Use of gene-editing tool corrects Pompe mutations in patient cells
New approach shows potential as 'efficacious, long-term therapy'
Researchers in the U.S. used a gene-editing tool in the lab to correct mutations known to cause infantile-onset Pompe disease, and this enabled patient-derived cells to produce a working version of the acid alpha-glucosidase (GAA) enzyme they lacked.
The approach “may offer an efficacious, long-term therapy,” the researchers wrote, adding that its “safety and feasibility will be explored going forward.”
Their work was detailed in “Base editing rescues acid [alpha]-glucosidase function in infantile-onset Pompe disease patient-derived cells,” a study published in Molecular Therapy Nucleic Acids.
In Pompe disease, mutations in the GAA gene result in no or a faulty GAA enzyme that does not break down glycogen, a large sugar molecule, as it normally does. This causes glycogen to build up to a toxic level in lysosomes, the cells’ recycling centers, leading to the disease’s symptoms.
Available enzyme replacement therapy can supply a working version of GAA to replace the faulty one. However, it requires lifelong, regular infusions, and it may not work well for everyone. Correcting the mutations, in contrast, would address the cause of the disease at once.
Gene-editing tool, used in cells, will now be tested in mouse models
To test this approach, the researchers used an adenine base editor or ABE — a type of gene-editing tool that can make precise changes to DNA. It works by converting one specific nucleotide, or a building block of the genetic code, into another.
First, the team identified three mutations in the GAA gene — c.2227C>T, c.2560C>T, and c.2608C>T — that can be targeted by ABE. These mutations are known to cause infantile-onset Pompe disease, in which symptoms appear within the first few months of life.
Cells were isolated from the skin of three children with infantile-onset Pompe disease; each child carried one of the three mutations. In the lab, the cells were modified by inserting a gene with the instructions to produce ABE and a guide molecule to lead the way to the specific point in DNA that ABE needs to correct.
When the researchers looked at how many cells had their mutation correct, they found that most cells (96%) with the c.2227C>T mutation had the right editing. For c.2608C>T, the proportion of cells with the right editing was 68%. For c.2560C>T, the most common mutation causing infantile-onset Pompe disease, it was 32%.

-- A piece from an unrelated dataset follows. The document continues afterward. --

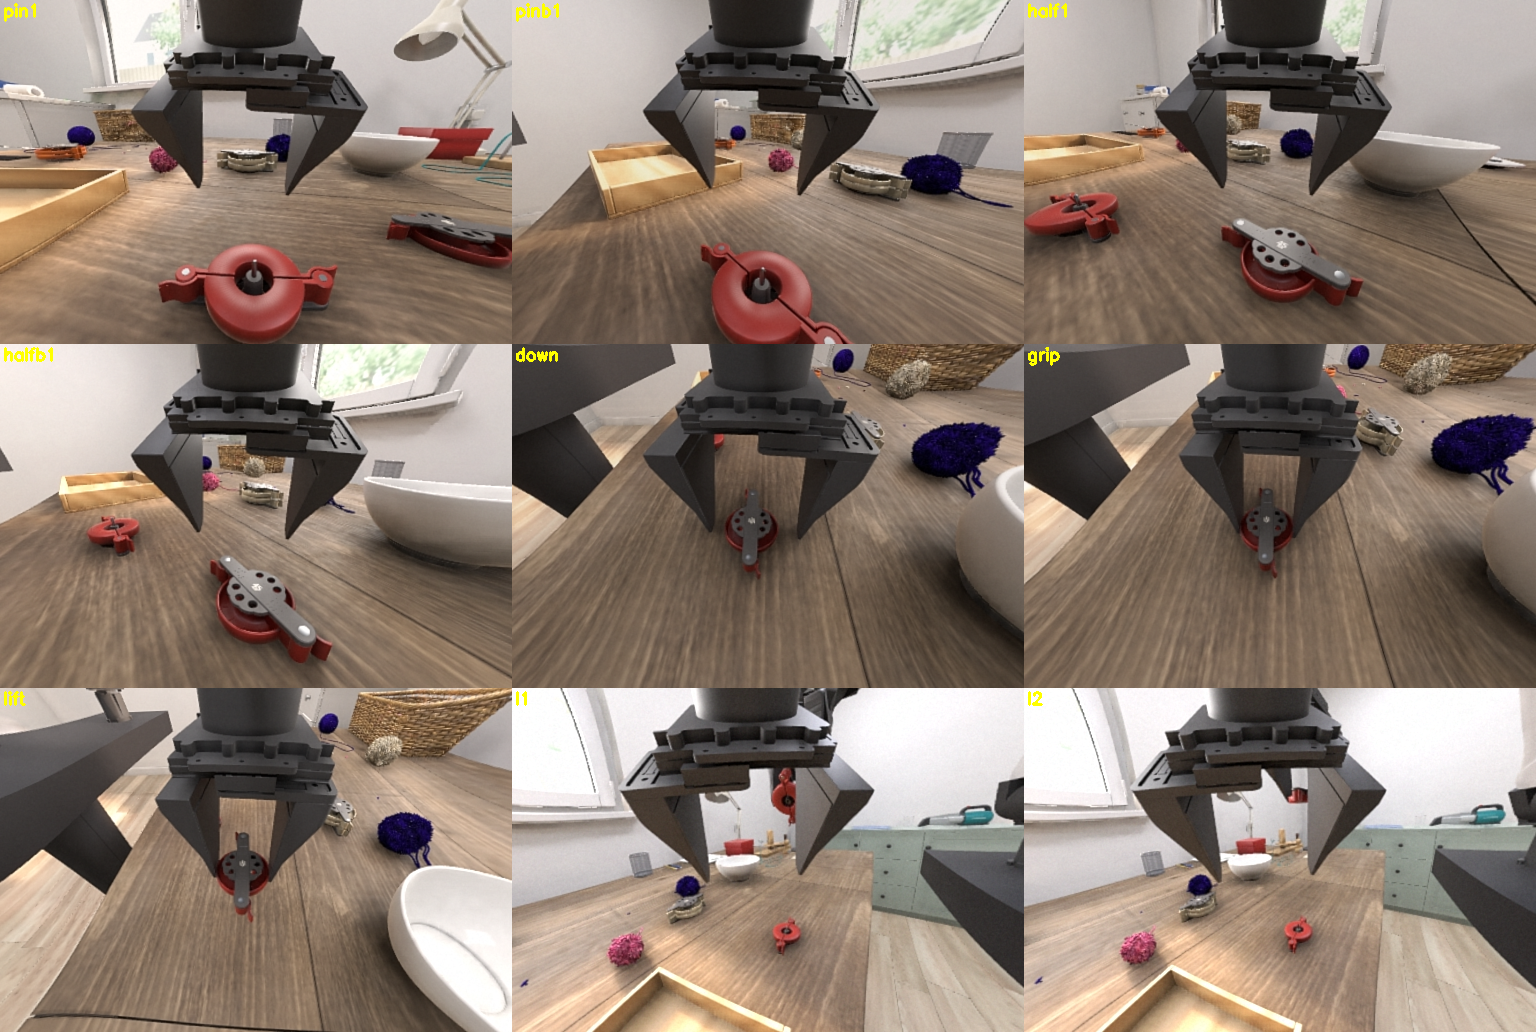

[Gene-editing tool] was found to efficiently correct all three variants [mutations], leading to the production of functional GAA enzyme, with minimal off-target editing.
These mutations are located in a region in which no other potential targets are present within the editing window, minimizing the risk of off-target or unintended changes.
“ABE was found to efficiently correct all three variants [mutations], leading to the production of functional GAA enzyme, with minimal off-target editing,” the researchers wrote.
After editing, production of the GAA enzyme increased to about 66% of the normal level. At about one month, the enzyme’s activity was between 82 to 130 units per milligram of protein, “which falls within the normal range,” according to the researchers.
In the cells where GAA enzyme levels were higher, the level of the LAMP2 protein, involved in the degradation of proteins in response to stress, was significantly decreased. Like GAA, LAMP2 is found in lysosomes, the compartments in cells that break down and recycle molecules.
“Future work will assess base editing outcomes and impact on Pompe pathology [disease mechanisms] in two mouse models,” the researchers wrote. These mice will be engineered to carry the c.2227C>T or c.2560C>T mutation, the team noted.